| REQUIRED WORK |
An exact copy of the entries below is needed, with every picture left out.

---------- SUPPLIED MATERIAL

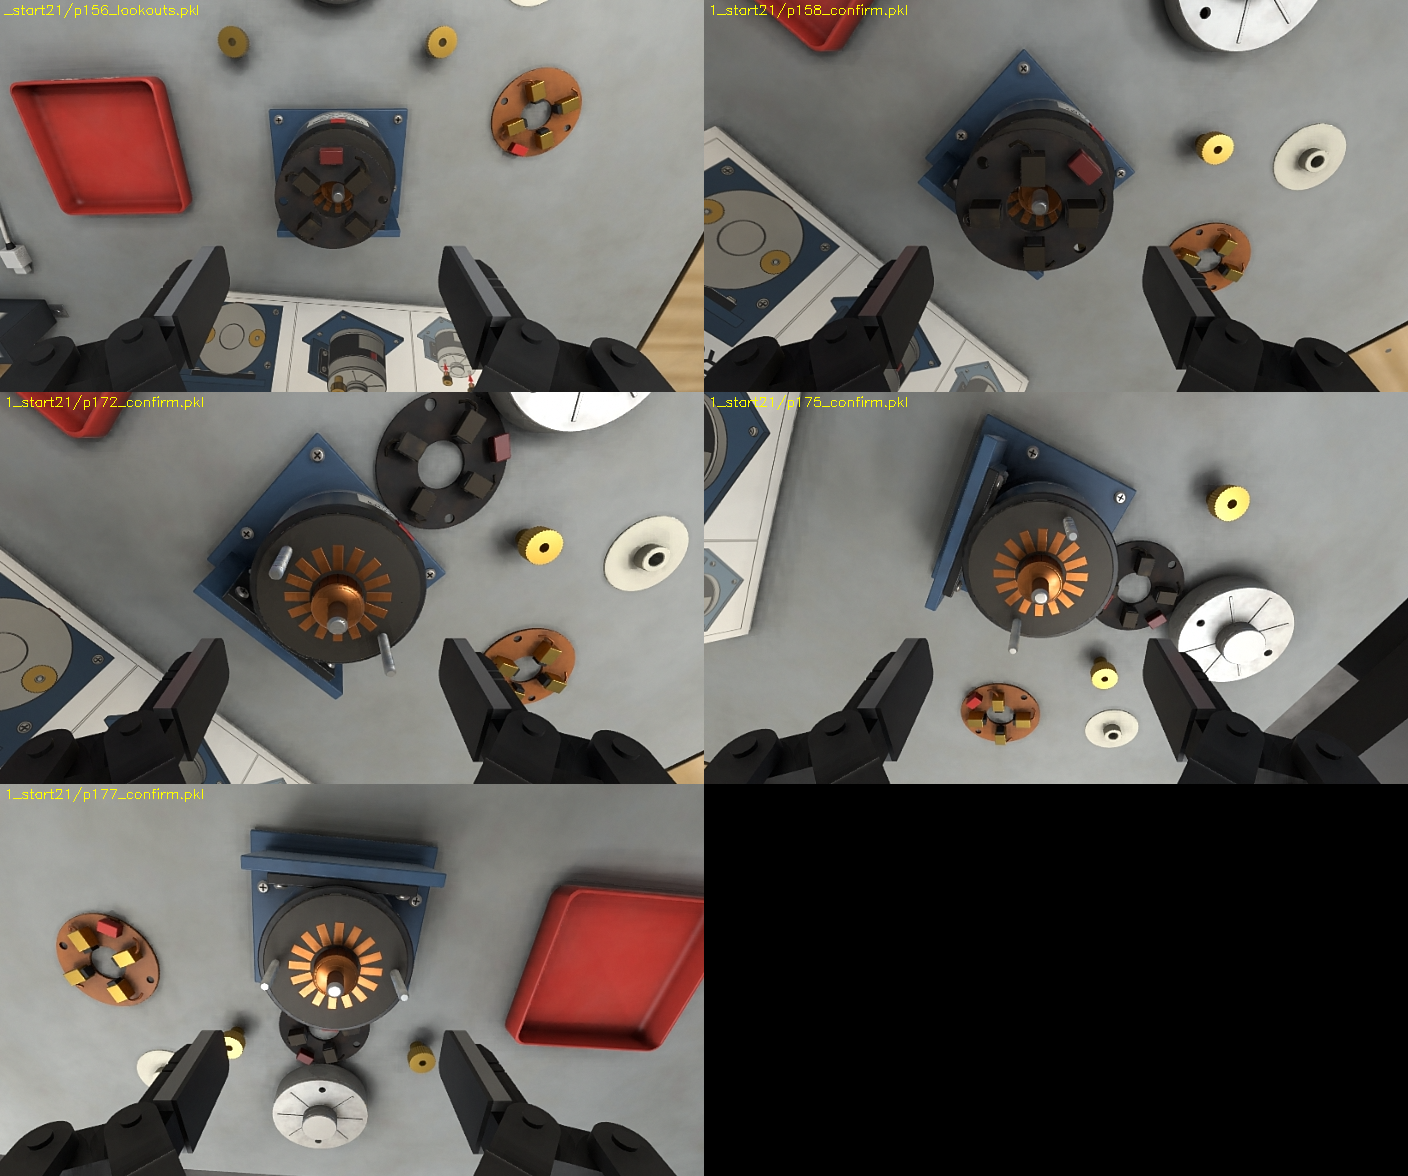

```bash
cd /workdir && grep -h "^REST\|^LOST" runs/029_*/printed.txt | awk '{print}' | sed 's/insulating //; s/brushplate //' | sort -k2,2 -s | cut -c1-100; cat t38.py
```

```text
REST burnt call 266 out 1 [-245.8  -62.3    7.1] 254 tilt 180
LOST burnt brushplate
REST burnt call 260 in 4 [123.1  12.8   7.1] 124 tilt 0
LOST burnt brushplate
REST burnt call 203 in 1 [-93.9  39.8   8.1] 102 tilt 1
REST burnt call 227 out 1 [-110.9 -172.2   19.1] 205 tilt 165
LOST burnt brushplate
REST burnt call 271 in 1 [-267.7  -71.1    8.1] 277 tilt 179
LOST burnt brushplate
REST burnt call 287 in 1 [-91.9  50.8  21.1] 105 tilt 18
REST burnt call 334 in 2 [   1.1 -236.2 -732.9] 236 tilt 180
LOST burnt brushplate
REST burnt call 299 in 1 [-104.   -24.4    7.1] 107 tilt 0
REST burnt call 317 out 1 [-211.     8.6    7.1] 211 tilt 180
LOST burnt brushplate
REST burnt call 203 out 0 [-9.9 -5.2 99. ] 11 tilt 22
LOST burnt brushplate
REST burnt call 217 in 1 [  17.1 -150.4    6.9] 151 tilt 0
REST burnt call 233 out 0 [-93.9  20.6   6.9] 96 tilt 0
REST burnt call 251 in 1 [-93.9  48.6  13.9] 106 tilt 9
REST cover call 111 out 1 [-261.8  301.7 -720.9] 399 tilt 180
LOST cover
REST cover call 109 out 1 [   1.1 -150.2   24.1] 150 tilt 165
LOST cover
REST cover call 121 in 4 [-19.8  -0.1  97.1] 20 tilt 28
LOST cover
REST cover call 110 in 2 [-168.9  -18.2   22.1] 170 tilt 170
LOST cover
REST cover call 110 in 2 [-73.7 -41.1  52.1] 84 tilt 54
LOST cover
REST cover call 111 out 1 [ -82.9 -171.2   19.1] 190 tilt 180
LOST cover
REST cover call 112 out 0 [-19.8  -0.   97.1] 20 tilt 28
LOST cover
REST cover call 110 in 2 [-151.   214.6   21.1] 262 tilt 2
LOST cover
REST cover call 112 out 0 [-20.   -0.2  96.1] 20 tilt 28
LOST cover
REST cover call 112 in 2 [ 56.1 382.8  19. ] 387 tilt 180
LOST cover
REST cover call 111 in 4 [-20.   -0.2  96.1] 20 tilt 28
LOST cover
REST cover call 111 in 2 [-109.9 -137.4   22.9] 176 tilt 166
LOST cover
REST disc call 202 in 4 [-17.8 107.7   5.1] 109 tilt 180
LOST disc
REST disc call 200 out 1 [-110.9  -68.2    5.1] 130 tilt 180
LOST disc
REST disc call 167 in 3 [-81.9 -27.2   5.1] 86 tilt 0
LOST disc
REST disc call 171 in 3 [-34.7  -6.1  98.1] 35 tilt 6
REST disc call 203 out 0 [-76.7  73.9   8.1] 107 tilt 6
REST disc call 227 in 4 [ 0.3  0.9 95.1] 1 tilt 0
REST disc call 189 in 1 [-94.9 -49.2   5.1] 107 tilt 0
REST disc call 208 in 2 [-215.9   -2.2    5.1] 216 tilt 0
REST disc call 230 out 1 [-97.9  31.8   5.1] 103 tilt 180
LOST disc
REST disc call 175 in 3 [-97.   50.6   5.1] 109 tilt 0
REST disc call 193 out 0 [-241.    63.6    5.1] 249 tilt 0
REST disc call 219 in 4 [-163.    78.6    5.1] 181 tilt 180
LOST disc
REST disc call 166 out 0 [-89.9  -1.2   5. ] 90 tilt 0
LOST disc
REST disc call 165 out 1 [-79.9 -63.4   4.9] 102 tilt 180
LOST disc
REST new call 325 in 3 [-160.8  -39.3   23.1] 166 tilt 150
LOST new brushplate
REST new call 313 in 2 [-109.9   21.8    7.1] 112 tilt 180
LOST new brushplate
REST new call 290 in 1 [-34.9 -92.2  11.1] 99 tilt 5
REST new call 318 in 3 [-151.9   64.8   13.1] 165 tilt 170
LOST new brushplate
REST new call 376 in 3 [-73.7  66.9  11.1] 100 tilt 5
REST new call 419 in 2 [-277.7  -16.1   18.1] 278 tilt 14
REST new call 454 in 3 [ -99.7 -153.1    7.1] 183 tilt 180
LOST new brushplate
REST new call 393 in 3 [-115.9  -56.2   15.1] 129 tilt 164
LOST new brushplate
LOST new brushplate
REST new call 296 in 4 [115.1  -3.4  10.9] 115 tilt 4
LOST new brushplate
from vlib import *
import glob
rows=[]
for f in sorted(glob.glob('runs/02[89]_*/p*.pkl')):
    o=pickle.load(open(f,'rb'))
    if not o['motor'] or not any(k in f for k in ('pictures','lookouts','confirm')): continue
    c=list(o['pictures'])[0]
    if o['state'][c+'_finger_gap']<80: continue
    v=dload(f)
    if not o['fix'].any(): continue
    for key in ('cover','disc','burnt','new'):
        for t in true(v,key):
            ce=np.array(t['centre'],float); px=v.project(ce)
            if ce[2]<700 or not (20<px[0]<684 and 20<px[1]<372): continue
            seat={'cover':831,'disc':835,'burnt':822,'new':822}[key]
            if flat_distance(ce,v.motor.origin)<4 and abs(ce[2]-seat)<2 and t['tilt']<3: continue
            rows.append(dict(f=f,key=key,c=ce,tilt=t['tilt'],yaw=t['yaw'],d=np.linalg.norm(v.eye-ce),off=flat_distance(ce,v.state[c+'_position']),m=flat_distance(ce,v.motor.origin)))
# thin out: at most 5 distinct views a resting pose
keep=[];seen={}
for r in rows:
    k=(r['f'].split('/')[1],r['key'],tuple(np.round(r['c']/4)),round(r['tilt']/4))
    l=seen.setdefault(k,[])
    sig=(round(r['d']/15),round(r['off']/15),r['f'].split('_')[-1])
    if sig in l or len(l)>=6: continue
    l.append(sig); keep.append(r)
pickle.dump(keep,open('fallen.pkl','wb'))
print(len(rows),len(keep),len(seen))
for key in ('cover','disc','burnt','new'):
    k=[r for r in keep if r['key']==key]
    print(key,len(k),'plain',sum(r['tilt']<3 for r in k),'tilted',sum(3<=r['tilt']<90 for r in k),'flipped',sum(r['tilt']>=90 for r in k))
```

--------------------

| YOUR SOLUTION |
```bash
cd /workdir && grep -h "^REST\|^LOST" runs/029_*/printed.txt | awk '{print}' | sed 's/insulating //; s/brushplate //' | sort -k2,2 -s | cut -c1-100; cat t38.py
```

```text
REST burnt call 266 out 1 [-245.8  -62.3    7.1] 254 tilt 180
LOST burnt brushplate
REST burnt call 260 in 4 [123.1  12.8   7.1] 124 tilt 0
LOST burnt brushplate
REST burnt call 203 in 1 [-93.9  39.8   8.1] 102 tilt 1
REST burnt call 227 out 1 [-110.9 -172.2   19.1] 205 tilt 165
LOST burnt brushplate
REST burnt call 271 in 1 [-267.7  -71.1    8.1] 277 tilt 179
LOST burnt brushplate
REST burnt call 287 in 1 [-91.9  50.8  21.1] 105 tilt 18
REST burnt call 334 in 2 [   1.1 -236.2 -732.9] 236 tilt 180
LOST burnt brushplate
REST burnt call 299 in 1 [-104.   -24.4    7.1] 107 tilt 0
REST burnt call 317 out 1 [-211.     8.6    7.1] 211 tilt 180
LOST burnt brushplate
REST burnt call 203 out 0 [-9.9 -5.2 99. ] 11 tilt 22
LOST burnt brushplate
REST burnt call 217 in 1 [  17.1 -150.4    6.9] 151 tilt 0
REST burnt call 233 out 0 [-93.9  20.6   6.9] 96 tilt 0
REST burnt call 251 in 1 [-93.9  48.6  13.9] 106 tilt 9
REST cover call 111 out 1 [-261.8  301.7 -720.9] 399 tilt 180
LOST cover
REST cover call 109 out 1 [   1.1 -150.2   24.1] 150 tilt 165
LOST cover
REST cover call 121 in 4 [-19.8  -0.1  97.1] 20 tilt 28
LOST cover
REST cover call 110 in 2 [-168.9  -18.2   22.1] 170 tilt 170
LOST cover
REST cover call 110 in 2 [-73.7 -41.1  52.1] 84 tilt 54
LOST cover
REST cover call 111 out 1 [ -82.9 -171.2   19.1] 190 tilt 180
LOST cover
REST cover call 112 out 0 [-19.8  -0.   97.1] 20 tilt 28
LOST cover
REST cover call 110 in 2 [-151.   214.6   21.1] 262 tilt 2
LOST cover
REST cover call 112 out 0 [-20.   -0.2  96.1] 20 tilt 28
LOST cover
REST cover call 112 in 2 [ 56.1 382.8  19. ] 387 tilt 180
LOST cover
REST cover call 111 in 4 [-20.   -0.2  96.1] 20 tilt 28
LOST cover
REST cover call 111 in 2 [-109.9 -137.4   22.9] 176 tilt 166
LOST cover
REST disc call 202 in 4 [-17.8 107.7   5.1] 109 tilt 180
LOST disc
REST disc call 200 out 1 [-110.9  -68.2    5.1] 130 tilt 180
LOST disc
REST disc call 167 in 3 [-81.9 -27.2   5.1] 86 tilt 0
LOST disc
REST disc call 171 in 3 [-34.7  -6.1  98.1] 35 tilt 6
REST disc call 203 out 0 [-76.7  73.9   8.1] 107 tilt 6
REST disc call 227 in 4 [ 0.3  0.9 95.1] 1 tilt 0
REST disc call 189 in 1 [-94.9 -49.2   5.1] 107 tilt 0
REST disc call 208 in 2 [-215.9   -2.2    5.1] 216 tilt 0
REST disc call 230 out 1 [-97.9  31.8   5.1] 103 tilt 180
LOST disc
REST disc call 175 in 3 [-97.   50.6   5.1] 109 tilt 0
REST disc call 193 out 0 [-241.    63.6    5.1] 249 tilt 0
REST disc call 219 in 4 [-163.    78.6    5.1] 181 tilt 180
LOST disc
REST disc call 166 out 0 [-89.9  -1.2   5. ] 90 tilt 0
LOST disc
REST disc call 165 out 1 [-79.9 -63.4   4.9] 102 tilt 180
LOST disc
REST new call 325 in 3 [-160.8  -39.3   23.1] 166 tilt 150
LOST new brushplate
REST new call 313 in 2 [-109.9   21.8    7.1] 112 tilt 180
LOST new brushplate
REST new call 290 in 1 [-34.9 -92.2  11.1] 99 tilt 5
REST new call 318 in 3 [-151.9   64.8   13.1] 165 tilt 170
LOST new brushplate
REST new call 376 in 3 [-73.7  66.9  11.1] 100 tilt 5
REST new call 419 in 2 [-277.7  -16.1   18.1] 278 tilt 14
REST new call 454 in 3 [ -99.7 -153.1    7.1] 183 tilt 180
LOST new brushplate
REST new call 393 in 3 [-115.9  -56.2   15.1] 129 tilt 164
LOST new brushplate
LOST new brushplate
REST new call 296 in 4 [115.1  -3.4  10.9] 115 tilt 4
LOST new brushplate
from vlib import *
import glob
rows=[]
for f in sorted(glob.glob('runs/02[89]_*/p*.pkl')):
    o=pickle.load(open(f,'rb'))
    if not o['motor'] or not any(k in f for k in ('pictures','lookouts','confirm')): continue
    c=list(o['pictures'])[0]
    if o['state'][c+'_finger_gap']<80: continue
    v=dload(f)
    if not o['fix'].any(): continue
    for key in ('cover','disc','burnt','new'):
        for t in true(v,key):
            ce=np.array(t['centre'],float); px=v.project(ce)
            if ce[2]<700 or not (20<px[0]<684 and 20<px[1]<372): continue
            seat={'cover':831,'disc':835,'burnt':822,'new':822}[key]
            if flat_distance(ce,v.motor.origin)<4 and abs(ce[2]-seat)<2 and t['tilt']<3: continue
            rows.append(dict(f=f,key=key,c=ce,tilt=t['tilt'],yaw=t['yaw'],d=np.linalg.norm(v.eye-ce),off=flat_distance(ce,v.state[c+'_position']),m=flat_distance(ce,v.motor.origin)))
# thin out: at most 5 distinct views a resting pose
keep=[];seen={}
for r in rows:
    k=(r['f'].split('/')[1],r['key'],tuple(np.round(r['c']/4)),round(r['tilt']/4))
    l=seen.setdefault(k,[])
    sig=(round(r['d']/15),round(r['off']/15),r['f'].split('_')[-1])
    if sig in l or len(l)>=6: continue
    l.append(sig); keep.append(r)
pickle.dump(keep,open('fallen.pkl','wb'))
print(len(rows),len(keep),len(seen))
for key in ('cover','disc','burnt','new'):
    k=[r for r in keep if r['key']==key]
    print(key,len(k),'plain',sum(r['tilt']<3 for r in k),'tilted',sum(3<=r['tilt']<90 for r in k),'flipped',sum(r['tilt']>=90 for r in k))
```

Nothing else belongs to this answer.